Both Marti and my brother Trent live in Washington now so WordCamp Seattle is a perfect excuse to visit each year! It is a great event for networking, learning, and having a bit of fun. And since we focus on the WordPress platform, this event is right in our wheelhouse.
Before heading to the conference, I was able to visit Marti up in Bellingham, Washington. We had a great time eating poke bowls, checking out breweries, and taking a quick hike with a beautiful view (check out the cover photo).
After the fun, we headed down to Seattle for the conference. Here are the talks that I found most impactful for me this year.
Contributing To WordPress
It is something that has been on my mind for a while – actively contributing to WordPress. I’ve spoken at several WordCamps and helped out a bit in the WordPress forums. However, I’ve never put forth an organize
d effort to chipping in to the Five For The Future. It is a simple concept of contributing 5% of your teams time towards giving back to WordPress. It makes sense if we want WordPress to continue to dominate the website market.
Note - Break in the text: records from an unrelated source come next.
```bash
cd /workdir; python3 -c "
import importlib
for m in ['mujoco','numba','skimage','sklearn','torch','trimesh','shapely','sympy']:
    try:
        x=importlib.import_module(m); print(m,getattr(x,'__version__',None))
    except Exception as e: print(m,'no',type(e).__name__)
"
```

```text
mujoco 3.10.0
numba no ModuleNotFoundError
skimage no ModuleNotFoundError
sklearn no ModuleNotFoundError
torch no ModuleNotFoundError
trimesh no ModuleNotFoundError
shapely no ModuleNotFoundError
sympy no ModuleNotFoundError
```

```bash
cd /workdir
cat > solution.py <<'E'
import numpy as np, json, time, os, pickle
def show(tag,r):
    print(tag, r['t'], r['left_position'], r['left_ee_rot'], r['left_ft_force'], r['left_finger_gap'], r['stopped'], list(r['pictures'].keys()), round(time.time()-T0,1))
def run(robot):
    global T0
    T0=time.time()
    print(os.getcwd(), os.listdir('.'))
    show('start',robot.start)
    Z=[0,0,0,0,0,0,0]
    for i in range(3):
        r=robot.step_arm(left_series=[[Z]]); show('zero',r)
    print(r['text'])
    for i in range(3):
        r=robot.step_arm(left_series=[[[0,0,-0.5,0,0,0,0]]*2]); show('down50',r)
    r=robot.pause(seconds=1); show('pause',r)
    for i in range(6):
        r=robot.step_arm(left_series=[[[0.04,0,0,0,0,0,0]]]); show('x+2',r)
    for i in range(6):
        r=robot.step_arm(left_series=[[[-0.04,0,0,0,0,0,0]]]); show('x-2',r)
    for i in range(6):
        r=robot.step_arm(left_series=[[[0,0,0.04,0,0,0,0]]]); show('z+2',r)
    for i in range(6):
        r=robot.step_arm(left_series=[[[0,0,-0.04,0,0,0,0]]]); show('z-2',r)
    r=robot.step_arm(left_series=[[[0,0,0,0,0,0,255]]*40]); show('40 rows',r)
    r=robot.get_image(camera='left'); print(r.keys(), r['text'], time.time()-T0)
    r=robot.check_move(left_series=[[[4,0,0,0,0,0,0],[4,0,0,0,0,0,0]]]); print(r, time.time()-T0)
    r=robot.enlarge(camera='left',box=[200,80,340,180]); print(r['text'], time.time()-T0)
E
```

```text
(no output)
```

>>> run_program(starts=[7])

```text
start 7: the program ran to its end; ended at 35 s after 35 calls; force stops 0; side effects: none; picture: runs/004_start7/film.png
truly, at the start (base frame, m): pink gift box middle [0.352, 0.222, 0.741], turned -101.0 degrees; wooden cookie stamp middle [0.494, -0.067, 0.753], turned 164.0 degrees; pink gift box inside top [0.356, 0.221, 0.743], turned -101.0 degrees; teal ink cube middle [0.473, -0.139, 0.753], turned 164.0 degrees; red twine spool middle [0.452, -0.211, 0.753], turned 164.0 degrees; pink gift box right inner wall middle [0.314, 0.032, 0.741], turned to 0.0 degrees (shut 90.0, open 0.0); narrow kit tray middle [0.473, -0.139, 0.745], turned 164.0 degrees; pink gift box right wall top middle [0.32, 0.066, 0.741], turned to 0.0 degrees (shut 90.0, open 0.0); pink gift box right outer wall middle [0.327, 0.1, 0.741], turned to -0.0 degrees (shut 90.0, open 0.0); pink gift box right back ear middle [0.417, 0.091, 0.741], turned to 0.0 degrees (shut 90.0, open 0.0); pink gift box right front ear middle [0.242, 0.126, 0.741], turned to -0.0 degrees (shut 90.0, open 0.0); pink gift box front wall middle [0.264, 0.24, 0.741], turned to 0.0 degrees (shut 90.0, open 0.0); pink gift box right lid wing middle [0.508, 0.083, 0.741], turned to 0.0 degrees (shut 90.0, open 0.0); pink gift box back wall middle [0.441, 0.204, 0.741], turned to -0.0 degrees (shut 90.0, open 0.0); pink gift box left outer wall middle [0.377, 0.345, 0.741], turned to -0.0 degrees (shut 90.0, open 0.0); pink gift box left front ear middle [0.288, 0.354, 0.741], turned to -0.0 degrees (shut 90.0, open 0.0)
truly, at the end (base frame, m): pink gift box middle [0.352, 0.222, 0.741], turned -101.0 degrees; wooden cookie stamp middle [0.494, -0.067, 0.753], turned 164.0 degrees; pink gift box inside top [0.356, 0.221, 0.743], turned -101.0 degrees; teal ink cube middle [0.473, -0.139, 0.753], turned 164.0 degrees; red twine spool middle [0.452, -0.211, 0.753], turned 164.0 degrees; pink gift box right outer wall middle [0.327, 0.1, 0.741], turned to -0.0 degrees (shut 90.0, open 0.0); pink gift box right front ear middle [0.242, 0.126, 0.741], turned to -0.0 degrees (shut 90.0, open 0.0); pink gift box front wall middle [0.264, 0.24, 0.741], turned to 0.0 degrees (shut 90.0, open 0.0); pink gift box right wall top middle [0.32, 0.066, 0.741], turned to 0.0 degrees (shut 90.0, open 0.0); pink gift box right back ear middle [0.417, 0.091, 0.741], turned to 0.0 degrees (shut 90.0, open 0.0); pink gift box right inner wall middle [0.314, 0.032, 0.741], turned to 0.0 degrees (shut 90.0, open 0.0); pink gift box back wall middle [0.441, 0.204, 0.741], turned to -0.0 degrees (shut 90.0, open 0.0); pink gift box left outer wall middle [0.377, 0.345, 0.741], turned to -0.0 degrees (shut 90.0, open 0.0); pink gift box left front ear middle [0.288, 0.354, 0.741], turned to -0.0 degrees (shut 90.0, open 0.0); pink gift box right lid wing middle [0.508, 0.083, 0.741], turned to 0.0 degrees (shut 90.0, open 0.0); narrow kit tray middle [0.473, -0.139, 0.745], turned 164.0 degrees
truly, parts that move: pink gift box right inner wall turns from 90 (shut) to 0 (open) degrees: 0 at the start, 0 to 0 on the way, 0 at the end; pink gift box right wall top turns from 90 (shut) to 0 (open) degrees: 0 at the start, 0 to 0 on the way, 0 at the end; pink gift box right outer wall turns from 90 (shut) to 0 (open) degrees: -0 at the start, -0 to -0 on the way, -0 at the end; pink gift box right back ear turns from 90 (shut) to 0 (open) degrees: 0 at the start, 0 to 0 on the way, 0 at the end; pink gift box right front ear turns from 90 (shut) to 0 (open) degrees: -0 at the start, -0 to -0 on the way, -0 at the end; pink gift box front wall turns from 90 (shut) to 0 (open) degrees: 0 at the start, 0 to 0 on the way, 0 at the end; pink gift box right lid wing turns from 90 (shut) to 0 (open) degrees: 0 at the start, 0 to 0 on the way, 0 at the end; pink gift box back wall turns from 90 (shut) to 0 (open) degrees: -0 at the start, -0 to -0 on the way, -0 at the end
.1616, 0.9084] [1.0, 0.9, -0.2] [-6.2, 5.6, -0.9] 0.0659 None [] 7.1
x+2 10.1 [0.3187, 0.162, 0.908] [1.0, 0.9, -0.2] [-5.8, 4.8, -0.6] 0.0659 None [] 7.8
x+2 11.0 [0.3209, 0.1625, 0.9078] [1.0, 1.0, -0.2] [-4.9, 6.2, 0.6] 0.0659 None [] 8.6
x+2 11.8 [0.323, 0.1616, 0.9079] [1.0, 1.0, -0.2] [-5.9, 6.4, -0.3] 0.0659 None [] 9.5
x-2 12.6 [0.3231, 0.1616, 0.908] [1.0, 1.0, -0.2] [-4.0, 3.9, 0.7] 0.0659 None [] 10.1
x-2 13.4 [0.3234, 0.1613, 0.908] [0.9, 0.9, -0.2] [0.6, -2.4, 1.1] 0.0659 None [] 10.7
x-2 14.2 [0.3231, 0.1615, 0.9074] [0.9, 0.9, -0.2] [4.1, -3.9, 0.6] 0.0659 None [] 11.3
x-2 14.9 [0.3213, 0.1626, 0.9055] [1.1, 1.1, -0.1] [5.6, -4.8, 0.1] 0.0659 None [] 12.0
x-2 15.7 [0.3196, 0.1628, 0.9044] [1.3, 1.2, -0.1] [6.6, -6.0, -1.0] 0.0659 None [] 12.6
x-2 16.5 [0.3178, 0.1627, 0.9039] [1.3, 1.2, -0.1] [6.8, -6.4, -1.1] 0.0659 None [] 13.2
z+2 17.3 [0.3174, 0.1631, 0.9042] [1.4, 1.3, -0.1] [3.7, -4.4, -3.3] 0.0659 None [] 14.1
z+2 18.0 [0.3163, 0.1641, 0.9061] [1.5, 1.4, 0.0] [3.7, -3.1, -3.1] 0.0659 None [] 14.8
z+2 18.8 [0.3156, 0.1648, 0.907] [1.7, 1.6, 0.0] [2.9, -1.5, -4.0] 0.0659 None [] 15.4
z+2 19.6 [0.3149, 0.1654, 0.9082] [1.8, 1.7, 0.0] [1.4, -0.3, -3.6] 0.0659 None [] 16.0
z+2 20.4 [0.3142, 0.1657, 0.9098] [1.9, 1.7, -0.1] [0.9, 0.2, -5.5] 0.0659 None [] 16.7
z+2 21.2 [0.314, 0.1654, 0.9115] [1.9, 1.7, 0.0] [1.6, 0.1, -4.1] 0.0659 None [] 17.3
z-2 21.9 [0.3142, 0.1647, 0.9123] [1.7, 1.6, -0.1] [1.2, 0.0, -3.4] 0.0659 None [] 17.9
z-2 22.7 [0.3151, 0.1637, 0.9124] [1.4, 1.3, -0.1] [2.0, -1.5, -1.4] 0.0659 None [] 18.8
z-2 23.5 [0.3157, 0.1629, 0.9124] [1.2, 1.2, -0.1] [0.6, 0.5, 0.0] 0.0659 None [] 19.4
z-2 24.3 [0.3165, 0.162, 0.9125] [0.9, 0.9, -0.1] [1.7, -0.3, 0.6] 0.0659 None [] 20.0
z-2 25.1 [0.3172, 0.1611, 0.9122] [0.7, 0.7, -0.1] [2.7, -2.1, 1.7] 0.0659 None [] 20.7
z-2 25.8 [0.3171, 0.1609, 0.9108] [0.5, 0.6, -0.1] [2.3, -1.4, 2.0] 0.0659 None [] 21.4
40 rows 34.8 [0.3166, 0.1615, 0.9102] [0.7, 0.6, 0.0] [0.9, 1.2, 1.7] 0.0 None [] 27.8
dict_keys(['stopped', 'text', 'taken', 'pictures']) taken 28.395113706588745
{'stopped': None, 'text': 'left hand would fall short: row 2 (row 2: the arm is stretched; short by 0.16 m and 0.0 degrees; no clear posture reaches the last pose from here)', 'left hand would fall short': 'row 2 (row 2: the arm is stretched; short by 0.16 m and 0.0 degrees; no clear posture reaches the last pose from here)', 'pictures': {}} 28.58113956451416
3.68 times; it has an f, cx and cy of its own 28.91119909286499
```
Enter Andrea Middleton‘s keynote talk on contributing to WordPress. It carried a key theme of everyone being able to contribute in different ways. There are needs for writers, designers, developers, marketers, and so many roles.
I really need to take this idea and find a way for everyone on the CYBERsprout team to find a way to give back. While our office remodel is currently consuming all our free time, I could see this being a great New Year’s resolution for 2018!
I’ve always loved the emphasis of user experience over aesthetics. Breaking down what really matters on a site and what is just decoration.
Michelle Schulp‘s session focused on Atomic Design and how it breaks down design to atoms, molecules, organisms, templates, and pages. Thinking about how each of these tiers of components puts the design process in a new light. It forces you to evaluate the value and functionality of each piece on its own.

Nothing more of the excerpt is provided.